The Shadow Fleet End?
Why Your Tanker Stocks Are About to Get Interesting
In case you missed it, here is the previous article:
Dear Merchants,
On a quiet morning off the coast of Senegal (5,000 kilometers from the nearest Ukrainian territory) the Turkish owned tanker Mersin nearly went to the bottom of the Atlantic. The explosion that ripped through her hull wasn’t an accident. It was a message. If you’re paying attention to global energy markets, it’s a message that should fundamentally reshape how you think about one of 2025’s most explosive investment opportunities.
Ukraine just demonstrated it can strike Russian oil infrastructure anywhere on the planet. Not just in the Black Sea. Not just in the Mediterranean. Anywhere…
And that changes everything about how oil moves, how it’s priced, and how the ships that carry it make money.
The Mersin was a commercial tanker with a documented history of loading Russian crude from ports like Novorossiysk and Tuapse part of what’s known in shipping circles as Russia’s “shadow fleet”
Let me walk you through why this matters, how we got here, and where the money is hiding in plain sight.
To understand what’s happening, you need to grasp how Russia has been moving oil since Western sanctions really started biting in 2022-2023. Before sanctions, moving Russian crude was simple: one tanker, one voyage, load port to discharge terminal. Done.
Now? That same barrel of oil touches 3 different vessels (full explanation here)
This cascading system multiplies the tonne miles required per barrel by 300%. Think about that. Every Russian barrel now needs 3 times the shipping capacity it used to. That’s not just inefficient it’s a structural scarcity creator for compliant tanker capacity worldwide.
And here’s where it gets interesting for investors this system locked up older tonnage and created what amounts to a hidden tax on global shipping capacity. Russia’s shadow fleet circumvent sanctions and literally removed 8-20% of global crude tanker supply from mainstream operations and trapped it in specialized sanctioned oil routes.
Ukraine’s naval drone program started modestly modified jet skis with explosives, basically harassing Russian warships in the Black Sea. Annoying, but limited in scope.
Fast forward to November-December 2025, and we’re watching something qualitatively different. The strikes on the Kairos and Virat in the Black Sea were precise, calculated hits on vessels already sanctioned for sanctions evasion. Ukraine explicitly claimed responsibility for those, providing legal cover: “We struck sanctioned vessels aiding an enemy war effort”
But the Mersin attack off Senegal? Ukraine maintained strategic ambiguity. No direct claims.

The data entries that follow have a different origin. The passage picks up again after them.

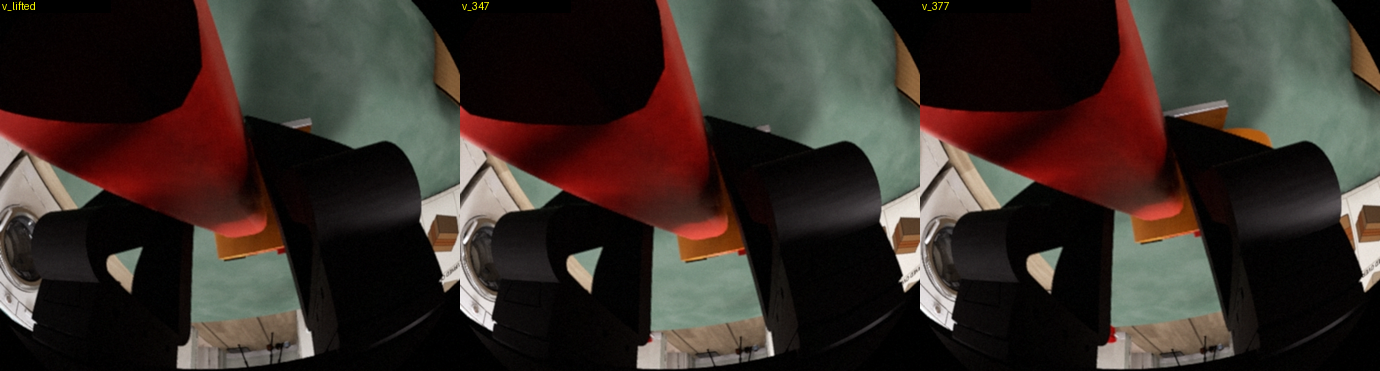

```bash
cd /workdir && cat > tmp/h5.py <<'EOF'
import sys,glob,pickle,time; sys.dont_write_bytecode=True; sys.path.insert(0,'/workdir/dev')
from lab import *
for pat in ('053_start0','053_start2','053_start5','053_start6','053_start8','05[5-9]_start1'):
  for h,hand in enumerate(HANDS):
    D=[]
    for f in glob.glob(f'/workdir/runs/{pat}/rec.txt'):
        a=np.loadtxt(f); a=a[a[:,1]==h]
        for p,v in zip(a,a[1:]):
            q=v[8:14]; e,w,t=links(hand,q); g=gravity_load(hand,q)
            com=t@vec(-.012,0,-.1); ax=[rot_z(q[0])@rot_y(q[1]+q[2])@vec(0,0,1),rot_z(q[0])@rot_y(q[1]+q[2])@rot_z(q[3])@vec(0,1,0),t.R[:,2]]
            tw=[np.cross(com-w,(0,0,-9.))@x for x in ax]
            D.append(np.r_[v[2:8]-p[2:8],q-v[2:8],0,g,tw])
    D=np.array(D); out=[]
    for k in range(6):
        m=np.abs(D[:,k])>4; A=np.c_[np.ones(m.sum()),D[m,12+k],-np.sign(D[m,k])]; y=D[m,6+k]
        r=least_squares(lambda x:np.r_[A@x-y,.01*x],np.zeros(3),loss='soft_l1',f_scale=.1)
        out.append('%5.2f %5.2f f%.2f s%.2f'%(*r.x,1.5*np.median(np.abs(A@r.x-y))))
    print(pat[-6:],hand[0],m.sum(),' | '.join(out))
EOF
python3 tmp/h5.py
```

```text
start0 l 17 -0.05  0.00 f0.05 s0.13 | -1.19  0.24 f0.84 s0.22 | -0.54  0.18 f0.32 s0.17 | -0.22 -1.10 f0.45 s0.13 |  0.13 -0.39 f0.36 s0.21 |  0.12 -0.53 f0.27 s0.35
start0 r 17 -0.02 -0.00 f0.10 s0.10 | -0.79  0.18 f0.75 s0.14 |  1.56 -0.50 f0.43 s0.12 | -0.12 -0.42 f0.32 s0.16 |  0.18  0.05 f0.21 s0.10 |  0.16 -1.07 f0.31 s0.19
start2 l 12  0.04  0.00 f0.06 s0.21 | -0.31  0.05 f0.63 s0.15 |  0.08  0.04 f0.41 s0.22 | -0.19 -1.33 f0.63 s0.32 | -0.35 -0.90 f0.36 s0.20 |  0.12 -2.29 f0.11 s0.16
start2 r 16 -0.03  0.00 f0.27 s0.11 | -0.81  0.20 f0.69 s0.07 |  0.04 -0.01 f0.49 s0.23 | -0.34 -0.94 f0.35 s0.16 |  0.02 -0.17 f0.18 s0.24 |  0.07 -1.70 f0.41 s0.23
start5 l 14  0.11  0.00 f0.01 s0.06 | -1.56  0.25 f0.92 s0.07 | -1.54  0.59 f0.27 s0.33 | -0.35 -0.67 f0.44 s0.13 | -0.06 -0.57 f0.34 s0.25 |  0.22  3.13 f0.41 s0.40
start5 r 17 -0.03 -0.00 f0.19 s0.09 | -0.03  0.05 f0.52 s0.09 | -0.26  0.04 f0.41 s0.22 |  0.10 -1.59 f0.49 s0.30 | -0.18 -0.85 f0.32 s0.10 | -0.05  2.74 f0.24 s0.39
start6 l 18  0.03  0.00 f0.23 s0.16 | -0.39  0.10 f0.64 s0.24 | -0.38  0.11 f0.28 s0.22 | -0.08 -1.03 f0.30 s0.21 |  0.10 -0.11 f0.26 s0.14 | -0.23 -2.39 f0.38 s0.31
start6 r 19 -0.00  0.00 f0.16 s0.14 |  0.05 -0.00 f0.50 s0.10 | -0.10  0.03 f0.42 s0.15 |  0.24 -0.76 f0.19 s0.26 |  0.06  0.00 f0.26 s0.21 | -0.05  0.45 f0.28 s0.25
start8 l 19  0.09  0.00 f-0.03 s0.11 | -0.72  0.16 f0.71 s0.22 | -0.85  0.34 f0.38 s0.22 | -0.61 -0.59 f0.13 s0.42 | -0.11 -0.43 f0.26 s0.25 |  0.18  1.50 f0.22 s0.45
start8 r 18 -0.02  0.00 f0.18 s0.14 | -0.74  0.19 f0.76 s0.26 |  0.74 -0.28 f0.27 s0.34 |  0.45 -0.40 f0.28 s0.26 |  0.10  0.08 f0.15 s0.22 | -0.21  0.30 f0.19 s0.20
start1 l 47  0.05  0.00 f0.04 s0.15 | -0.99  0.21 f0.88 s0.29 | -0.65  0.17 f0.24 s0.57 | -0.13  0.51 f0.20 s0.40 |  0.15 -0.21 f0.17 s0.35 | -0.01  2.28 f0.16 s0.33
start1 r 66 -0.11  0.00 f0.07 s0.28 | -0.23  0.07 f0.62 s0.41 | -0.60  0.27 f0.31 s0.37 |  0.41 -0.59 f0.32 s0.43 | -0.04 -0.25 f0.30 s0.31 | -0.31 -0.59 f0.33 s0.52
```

Just enough information leaked to make sure shipping markets understood the message: we can reach you anywhere.
The technical evolution is remarkable. Ukraine’s Sea naval drones now pack 2,000 kilograms of explosives, operate up to 1,500 kilometers from launch points, and use Starlink-controlled guidance systems with AI based object recognition accurate to within 10 meters. These are precision strike platforms that can execute complex targeting sequences with minimal human oversight.
Why does Ukraine care so much about oil tankers?
Because Russia’s war machine runs on oil revenue. Degrading the infrastructure that enables oil monetization isn’t just economically savvy under international law frameworks governing economic warfare, it’s a legitimate military objective. Hit the tankers, you hit the cash flow. Hit the cash flow, you hit Russia’s ability to sustain military operations.
When Ukraine demonstrated it could sink tankers thousands of kilometers from home, the insurance markets immediately repriced risk.
War-risk insurance premiums for Black Sea ports jumped 250% in less than two weeks. Marsh, the world’s largest marine insurance broker, reported that Russian port calls spiked from 0.25-0.30% of vessel value to as much as 1.0% for certain routes. That’s a massive increase.
Let me translate that into dollars. A $300 million VLCC (Very Large Crude Carrier) now carries $3 million in incremental insurance costs per round voyage through the Black Sea versus $750,000 before the escalation. That’s a $2.25 million swing. At current 50 day voyage cycles, that translates into $50,000 in daily rate impact.
Ship owners can’t absorb that. It flows through directly as margin expansion or forces charterers to reroute around conflict zones entirely which brings us to the 2nd cascading effect (+ 💰The Merchant’s Play)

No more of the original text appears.